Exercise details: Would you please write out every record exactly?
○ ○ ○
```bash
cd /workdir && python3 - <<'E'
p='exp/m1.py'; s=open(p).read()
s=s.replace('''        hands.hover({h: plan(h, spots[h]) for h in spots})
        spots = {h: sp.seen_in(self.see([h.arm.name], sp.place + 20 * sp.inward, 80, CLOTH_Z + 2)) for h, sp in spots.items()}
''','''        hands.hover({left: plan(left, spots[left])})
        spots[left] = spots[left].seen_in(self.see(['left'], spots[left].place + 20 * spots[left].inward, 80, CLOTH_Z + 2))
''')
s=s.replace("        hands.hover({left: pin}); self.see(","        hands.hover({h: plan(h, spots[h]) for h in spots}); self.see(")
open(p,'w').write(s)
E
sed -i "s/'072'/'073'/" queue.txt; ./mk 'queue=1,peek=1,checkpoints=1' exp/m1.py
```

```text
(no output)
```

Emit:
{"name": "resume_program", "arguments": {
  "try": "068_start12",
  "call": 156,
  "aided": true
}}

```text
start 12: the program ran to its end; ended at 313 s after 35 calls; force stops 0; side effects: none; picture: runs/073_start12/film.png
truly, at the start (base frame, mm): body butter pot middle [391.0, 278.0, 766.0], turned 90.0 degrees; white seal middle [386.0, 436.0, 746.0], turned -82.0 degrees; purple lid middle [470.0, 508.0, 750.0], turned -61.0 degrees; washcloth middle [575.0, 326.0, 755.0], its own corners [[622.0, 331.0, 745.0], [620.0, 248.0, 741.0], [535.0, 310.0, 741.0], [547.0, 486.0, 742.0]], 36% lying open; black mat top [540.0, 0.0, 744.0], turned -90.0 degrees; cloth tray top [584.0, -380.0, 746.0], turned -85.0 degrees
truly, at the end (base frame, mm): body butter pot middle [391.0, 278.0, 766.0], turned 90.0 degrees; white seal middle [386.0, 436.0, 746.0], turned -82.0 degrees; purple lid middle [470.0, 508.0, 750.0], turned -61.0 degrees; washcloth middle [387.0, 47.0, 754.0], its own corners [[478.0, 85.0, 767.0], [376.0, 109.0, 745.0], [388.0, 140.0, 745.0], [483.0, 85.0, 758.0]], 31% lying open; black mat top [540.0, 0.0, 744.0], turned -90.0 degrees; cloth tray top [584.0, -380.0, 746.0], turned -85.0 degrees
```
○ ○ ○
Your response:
```bash
cd /workdir && python3 - <<'E'
p='exp/m1.py'; s=open(p).read()
s=s.replace('''        hands.hover({h: plan(h, spots[h]) for h in spots})
        spots = {h: sp.seen_in(self.see([h.arm.name], sp.place + 20 * sp.inward, 80, CLOTH_Z + 2)) for h, sp in spots.items()}
''','''        hands.hover({left: plan(left, spots[left])})
        spots[left] = spots[left].seen_in(self.see(['left'], spots[left].place + 20 * spots[left].inward, 80, CLOTH_Z + 2))
''')
s=s.replace("        hands.hover({left: pin}); self.see(","        hands.hover({h: plan(h, spots[h]) for h in spots}); self.see(")
open(p,'w').write(s)
E
sed -i "s/'072'/'073'/" queue.txt; ./mk 'queue=1,peek=1,checkpoints=1' exp/m1.py
```

```text
(no output)
```

Emit:
{"name": "resume_program", "arguments": {
  "try": "068_start12",
  "call": 156,
  "aided": true
}}

```text
start 12: the program ran to its end; ended at 313 s after 35 calls; force stops 0; side effects: none; picture: runs/073_start12/film.png
truly, at the start (base frame, mm): body butter pot middle [391.0, 278.0, 766.0], turned 90.0 degrees; white seal middle [386.0, 436.0, 746.0], turned -82.0 degrees; purple lid middle [470.0, 508.0, 750.0], turned -61.0 degrees; washcloth middle [575.0, 326.0, 755.0], its own corners [[622.0, 331.0, 745.0], [620.0, 248.0, 741.0], [535.0, 310.0, 741.0], [547.0, 486.0, 742.0]], 36% lying open; black mat top [540.0, 0.0, 744.0], turned -90.0 degrees; cloth tray top [584.0, -380.0, 746.0], turned -85.0 degrees
truly, at the end (base frame, mm): body butter pot middle [391.0, 278.0, 766.0], turned 90.0 degrees; white seal middle [386.0, 436.0, 746.0], turned -82.0 degrees; purple lid middle [470.0, 508.0, 750.0], turned -61.0 degrees; washcloth middle [387.0, 47.0, 754.0], its own corners [[478.0, 85.0, 767.0], [376.0, 109.0, 745.0], [388.0, 140.0, 745.0], [483.0, 85.0, 758.0]], 31% lying open; black mat top [540.0, 0.0, 744.0], turned -90.0 degrees; cloth tray top [584.0, -380.0, 746.0], turned -85.0 degrees
```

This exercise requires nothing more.